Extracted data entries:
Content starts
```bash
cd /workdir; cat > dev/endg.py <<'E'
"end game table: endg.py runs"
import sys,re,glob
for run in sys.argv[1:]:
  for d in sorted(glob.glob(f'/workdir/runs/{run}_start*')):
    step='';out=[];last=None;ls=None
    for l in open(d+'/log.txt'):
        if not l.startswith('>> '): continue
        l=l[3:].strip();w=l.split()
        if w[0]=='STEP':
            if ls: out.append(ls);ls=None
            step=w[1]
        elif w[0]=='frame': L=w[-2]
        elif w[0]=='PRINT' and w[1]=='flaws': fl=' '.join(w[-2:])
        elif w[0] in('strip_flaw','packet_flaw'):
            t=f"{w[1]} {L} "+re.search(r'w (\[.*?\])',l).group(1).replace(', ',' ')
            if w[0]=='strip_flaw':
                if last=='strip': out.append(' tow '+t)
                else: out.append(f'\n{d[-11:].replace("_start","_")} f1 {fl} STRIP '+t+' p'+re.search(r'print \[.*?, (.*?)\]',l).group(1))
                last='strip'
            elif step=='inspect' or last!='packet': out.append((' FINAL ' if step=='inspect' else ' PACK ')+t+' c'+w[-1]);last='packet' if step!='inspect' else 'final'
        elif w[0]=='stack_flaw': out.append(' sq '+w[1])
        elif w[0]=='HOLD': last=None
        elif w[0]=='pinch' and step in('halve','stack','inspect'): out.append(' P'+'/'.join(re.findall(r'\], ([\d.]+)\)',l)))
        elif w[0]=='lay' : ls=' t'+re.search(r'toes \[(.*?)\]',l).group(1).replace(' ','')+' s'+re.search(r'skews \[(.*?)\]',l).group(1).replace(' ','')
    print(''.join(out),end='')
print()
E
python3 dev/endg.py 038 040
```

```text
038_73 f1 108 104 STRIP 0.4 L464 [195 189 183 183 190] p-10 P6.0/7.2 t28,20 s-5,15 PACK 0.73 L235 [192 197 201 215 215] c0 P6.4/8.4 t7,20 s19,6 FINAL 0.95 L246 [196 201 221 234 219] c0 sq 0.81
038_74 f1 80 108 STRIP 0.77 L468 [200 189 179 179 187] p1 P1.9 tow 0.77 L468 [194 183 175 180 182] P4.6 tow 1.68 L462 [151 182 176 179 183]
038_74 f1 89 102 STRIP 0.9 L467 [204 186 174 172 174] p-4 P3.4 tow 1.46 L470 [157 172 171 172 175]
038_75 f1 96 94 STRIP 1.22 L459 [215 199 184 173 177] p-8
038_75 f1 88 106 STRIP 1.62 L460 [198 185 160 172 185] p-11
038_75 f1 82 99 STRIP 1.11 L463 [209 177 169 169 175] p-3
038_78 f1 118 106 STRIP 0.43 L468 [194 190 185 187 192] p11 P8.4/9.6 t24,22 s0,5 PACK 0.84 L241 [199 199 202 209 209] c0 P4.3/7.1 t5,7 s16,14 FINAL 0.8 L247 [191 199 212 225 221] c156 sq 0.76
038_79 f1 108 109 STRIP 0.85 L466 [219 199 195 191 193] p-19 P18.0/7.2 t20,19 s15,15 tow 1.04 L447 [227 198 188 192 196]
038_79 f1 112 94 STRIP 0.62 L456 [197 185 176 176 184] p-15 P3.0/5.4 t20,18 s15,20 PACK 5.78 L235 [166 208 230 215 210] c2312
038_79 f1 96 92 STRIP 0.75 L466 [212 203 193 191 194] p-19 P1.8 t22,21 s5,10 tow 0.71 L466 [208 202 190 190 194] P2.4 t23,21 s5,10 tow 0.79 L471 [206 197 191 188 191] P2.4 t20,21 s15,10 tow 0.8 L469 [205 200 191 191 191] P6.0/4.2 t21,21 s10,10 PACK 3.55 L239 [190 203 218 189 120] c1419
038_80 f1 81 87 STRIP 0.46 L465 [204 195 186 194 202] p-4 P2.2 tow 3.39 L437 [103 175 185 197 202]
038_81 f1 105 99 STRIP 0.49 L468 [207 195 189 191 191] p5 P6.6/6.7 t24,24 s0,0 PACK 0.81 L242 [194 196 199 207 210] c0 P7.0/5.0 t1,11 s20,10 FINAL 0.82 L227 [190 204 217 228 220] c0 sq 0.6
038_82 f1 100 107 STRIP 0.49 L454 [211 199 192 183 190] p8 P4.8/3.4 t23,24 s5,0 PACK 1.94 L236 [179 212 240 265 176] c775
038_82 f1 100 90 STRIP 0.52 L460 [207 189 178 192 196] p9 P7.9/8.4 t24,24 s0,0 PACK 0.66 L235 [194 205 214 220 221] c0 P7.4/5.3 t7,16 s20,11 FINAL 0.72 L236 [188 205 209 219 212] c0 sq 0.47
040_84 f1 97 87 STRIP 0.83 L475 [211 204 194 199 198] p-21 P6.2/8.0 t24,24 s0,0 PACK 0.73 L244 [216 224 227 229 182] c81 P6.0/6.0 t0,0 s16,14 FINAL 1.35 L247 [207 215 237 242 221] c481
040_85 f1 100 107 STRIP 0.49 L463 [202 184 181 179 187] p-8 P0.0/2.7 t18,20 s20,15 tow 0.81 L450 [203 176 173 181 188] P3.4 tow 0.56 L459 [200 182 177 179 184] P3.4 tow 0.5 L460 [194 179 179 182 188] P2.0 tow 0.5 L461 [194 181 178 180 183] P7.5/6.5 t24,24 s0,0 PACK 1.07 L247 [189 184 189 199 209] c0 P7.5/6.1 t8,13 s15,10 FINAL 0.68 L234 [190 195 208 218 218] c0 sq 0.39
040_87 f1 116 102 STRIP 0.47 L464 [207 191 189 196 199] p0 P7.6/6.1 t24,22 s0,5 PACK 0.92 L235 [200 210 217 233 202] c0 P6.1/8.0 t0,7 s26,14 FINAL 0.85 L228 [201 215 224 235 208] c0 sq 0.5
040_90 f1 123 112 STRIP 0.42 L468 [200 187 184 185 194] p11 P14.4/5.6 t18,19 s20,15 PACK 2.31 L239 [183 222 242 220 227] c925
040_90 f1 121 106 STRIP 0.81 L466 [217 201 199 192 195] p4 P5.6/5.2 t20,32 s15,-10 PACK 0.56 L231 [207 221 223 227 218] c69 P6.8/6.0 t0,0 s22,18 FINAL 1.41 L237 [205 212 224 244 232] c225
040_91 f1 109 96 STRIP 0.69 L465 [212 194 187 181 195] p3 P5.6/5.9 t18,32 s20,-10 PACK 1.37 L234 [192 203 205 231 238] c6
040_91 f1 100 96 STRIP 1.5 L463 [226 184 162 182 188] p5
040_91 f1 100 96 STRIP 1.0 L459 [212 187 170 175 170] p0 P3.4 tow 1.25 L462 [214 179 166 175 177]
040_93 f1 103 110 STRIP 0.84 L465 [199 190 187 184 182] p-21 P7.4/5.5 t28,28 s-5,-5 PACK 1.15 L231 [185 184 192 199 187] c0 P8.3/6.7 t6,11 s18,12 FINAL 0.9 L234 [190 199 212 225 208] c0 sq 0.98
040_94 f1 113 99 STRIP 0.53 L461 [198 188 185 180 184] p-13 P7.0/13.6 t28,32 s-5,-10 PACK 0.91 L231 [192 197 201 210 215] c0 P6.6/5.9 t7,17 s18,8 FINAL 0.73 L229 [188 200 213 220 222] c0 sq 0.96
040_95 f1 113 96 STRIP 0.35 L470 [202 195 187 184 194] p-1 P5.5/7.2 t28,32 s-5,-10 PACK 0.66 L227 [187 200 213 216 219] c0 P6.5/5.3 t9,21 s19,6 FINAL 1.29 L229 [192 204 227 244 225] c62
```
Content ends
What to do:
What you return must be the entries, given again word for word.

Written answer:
```bash
cd /workdir; cat > dev/endg.py <<'E'
"end game table: endg.py runs"
import sys,re,glob
for run in sys.argv[1:]:
  for d in sorted(glob.glob(f'/workdir/runs/{run}_start*')):
    step='';out=[];last=None;ls=None
    for l in open(d+'/log.txt'):
        if not l.startswith('>> '): continue
        l=l[3:].strip();w=l.split()
        if w[0]=='STEP':
            if ls: out.append(ls);ls=None
            step=w[1]
        elif w[0]=='frame': L=w[-2]
        elif w[0]=='PRINT' and w[1]=='flaws': fl=' '.join(w[-2:])
        elif w[0] in('strip_flaw','packet_flaw'):
            t=f"{w[1]} {L} "+re.search(r'w (\[.*?\])',l).group(1).replace(', ',' ')
            if w[0]=='strip_flaw':
                if last=='strip': out.append(' tow '+t)
                else: out.append(f'\n{d[-11:].replace("_start","_")} f1 {fl} STRIP '+t+' p'+re.search(r'print \[.*?, (.*?)\]',l).group(1))
                last='strip'
            elif step=='inspect' or last!='packet': out.append((' FINAL ' if step=='inspect' else ' PACK ')+t+' c'+w[-1]);last='packet' if step!='inspect' else 'final'
        elif w[0]=='stack_flaw': out.append(' sq '+w[1])
        elif w[0]=='HOLD': last=None
        elif w[0]=='pinch' and step in('halve','stack','inspect'): out.append(' P'+'/'.join(re.findall(r'\], ([\d.]+)\)',l)))
        elif w[0]=='lay' : ls=' t'+re.search(r'toes \[(.*?)\]',l).group(1).replace(' ','')+' s'+re.search(r'skews \[(.*?)\]',l).group(1).replace(' ','')
    print(''.join(out),end='')
print()
E
python3 dev/endg.py 038 040
```

```text
038_73 f1 108 104 STRIP 0.4 L464 [195 189 183 183 190] p-10 P6.0/7.2 t28,20 s-5,15 PACK 0.73 L235 [192 197 201 215 215] c0 P6.4/8.4 t7,20 s19,6 FINAL 0.95 L246 [196 201 221 234 219] c0 sq 0.81
038_74 f1 80 108 STRIP 0.77 L468 [200 189 179 179 187] p1 P1.9 tow 0.77 L468 [194 183 175 180 182] P4.6 tow 1.68 L462 [151 182 176 179 183]
038_74 f1 89 102 STRIP 0.9 L467 [204 186 174 172 174] p-4 P3.4 tow 1.46 L470 [157 172 171 172 175]
038_75 f1 96 94 STRIP 1.22 L459 [215 199 184 173 177] p-8
038_75 f1 88 106 STRIP 1.62 L460 [198 185 160 172 185] p-11
038_75 f1 82 99 STRIP 1.11 L463 [209 177 169 169 175] p-3
038_78 f1 118 106 STRIP 0.43 L468 [194 190 185 187 192] p11 P8.4/9.6 t24,22 s0,5 PACK 0.84 L241 [199 199 202 209 209] c0 P4.3/7.1 t5,7 s16,14 FINAL 0.8 L247 [191 199 212 225 221] c156 sq 0.76
038_79 f1 108 109 STRIP 0.85 L466 [219 199 195 191 193] p-19 P18.0/7.2 t20,19 s15,15 tow 1.04 L447 [227 198 188 192 196]
038_79 f1 112 94 STRIP 0.62 L456 [197 185 176 176 184] p-15 P3.0/5.4 t20,18 s15,20 PACK 5.78 L235 [166 208 230 215 210] c2312
038_79 f1 96 92 STRIP 0.75 L466 [212 203 193 191 194] p-19 P1.8 t22,21 s5,10 tow 0.71 L466 [208 202 190 190 194] P2.4 t23,21 s5,10 tow 0.79 L471 [206 197 191 188 191] P2.4 t20,21 s15,10 tow 0.8 L469 [205 200 191 191 191] P6.0/4.2 t21,21 s10,10 PACK 3.55 L239 [190 203 218 189 120] c1419
038_80 f1 81 87 STRIP 0.46 L465 [204 195 186 194 202] p-4 P2.2 tow 3.39 L437 [103 175 185 197 202]
038_81 f1 105 99 STRIP 0.49 L468 [207 195 189 191 191] p5 P6.6/6.7 t24,24 s0,0 PACK 0.81 L242 [194 196 199 207 210] c0 P7.0/5.0 t1,11 s20,10 FINAL 0.82 L227 [190 204 217 228 220] c0 sq 0.6
038_82 f1 100 107 STRIP 0.49 L454 [211 199 192 183 190] p8 P4.8/3.4 t23,24 s5,0 PACK 1.94 L236 [179 212 240 265 176] c775
038_82 f1 100 90 STRIP 0.52 L460 [207 189 178 192 196] p9 P7.9/8.4 t24,24 s0,0 PACK 0.66 L235 [194 205 214 220 221] c0 P7.4/5.3 t7,16 s20,11 FINAL 0.72 L236 [188 205 209 219 212] c0 sq 0.47
040_84 f1 97 87 STRIP 0.83 L475 [211 204 194 199 198] p-21 P6.2/8.0 t24,24 s0,0 PACK 0.73 L244 [216 224 227 229 182] c81 P6.0/6.0 t0,0 s16,14 FINAL 1.35 L247 [207 215 237 242 221] c481
040_85 f1 100 107 STRIP 0.49 L463 [202 184 181 179 187] p-8 P0.0/2.7 t18,20 s20,15 tow 0.81 L450 [203 176 173 181 188] P3.4 tow 0.56 L459 [200 182 177 179 184] P3.4 tow 0.5 L460 [194 179 179 182 188] P2.0 tow 0.5 L461 [194 181 178 180 183] P7.5/6.5 t24,24 s0,0 PACK 1.07 L247 [189 184 189 199 209] c0 P7.5/6.1 t8,13 s15,10 FINAL 0.68 L234 [190 195 208 218 218] c0 sq 0.39
040_87 f1 116 102 STRIP 0.47 L464 [207 191 189 196 199] p0 P7.6/6.1 t24,22 s0,5 PACK 0.92 L235 [200 210 217 233 202] c0 P6.1/8.0 t0,7 s26,14 FINAL 0.85 L228 [201 215 224 235 208] c0 sq 0.5
040_90 f1 123 112 STRIP 0.42 L468 [200 187 184 185 194] p11 P14.4/5.6 t18,19 s20,15 PACK 2.31 L239 [183 222 242 220 227] c925
040_90 f1 121 106 STRIP 0.81 L466 [217 201 199 192 195] p4 P5.6/5.2 t20,32 s15,-10 PACK 0.56 L231 [207 221 223 227 218] c69 P6.8/6.0 t0,0 s22,18 FINAL 1.41 L237 [205 212 224 244 232] c225
040_91 f1 109 96 STRIP 0.69 L465 [212 194 187 181 195] p3 P5.6/5.9 t18,32 s20,-10 PACK 1.37 L234 [192 203 205 231 238] c6
040_91 f1 100 96 STRIP 1.5 L463 [226 184 162 182 188] p5
040_91 f1 100 96 STRIP 1.0 L459 [212 187 170 175 170] p0 P3.4 tow 1.25 L462 [214 179 166 175 177]
040_93 f1 103 110 STRIP 0.84 L465 [199 190 187 184 182] p-21 P7.4/5.5 t28,28 s-5,-5 PACK 1.15 L231 [185 184 192 199 187] c0 P8.3/6.7 t6,11 s18,12 FINAL 0.9 L234 [190 199 212 225 208] c0 sq 0.98
040_94 f1 113 99 STRIP 0.53 L461 [198 188 185 180 184] p-13 P7.0/13.6 t28,32 s-5,-10 PACK 0.91 L231 [192 197 201 210 215] c0 P6.6/5.9 t7,17 s18,8 FINAL 0.73 L229 [188 200 213 220 222] c0 sq 0.96
040_95 f1 113 96 STRIP 0.35 L470 [202 195 187 184 194] p-1 P5.5/7.2 t28,32 s-5,-10 PACK 0.66 L227 [187 200 213 216 219] c0 P6.5/5.3 t9,21 s19,6 FINAL 1.29 L229 [192 204 227 244 225] c62
```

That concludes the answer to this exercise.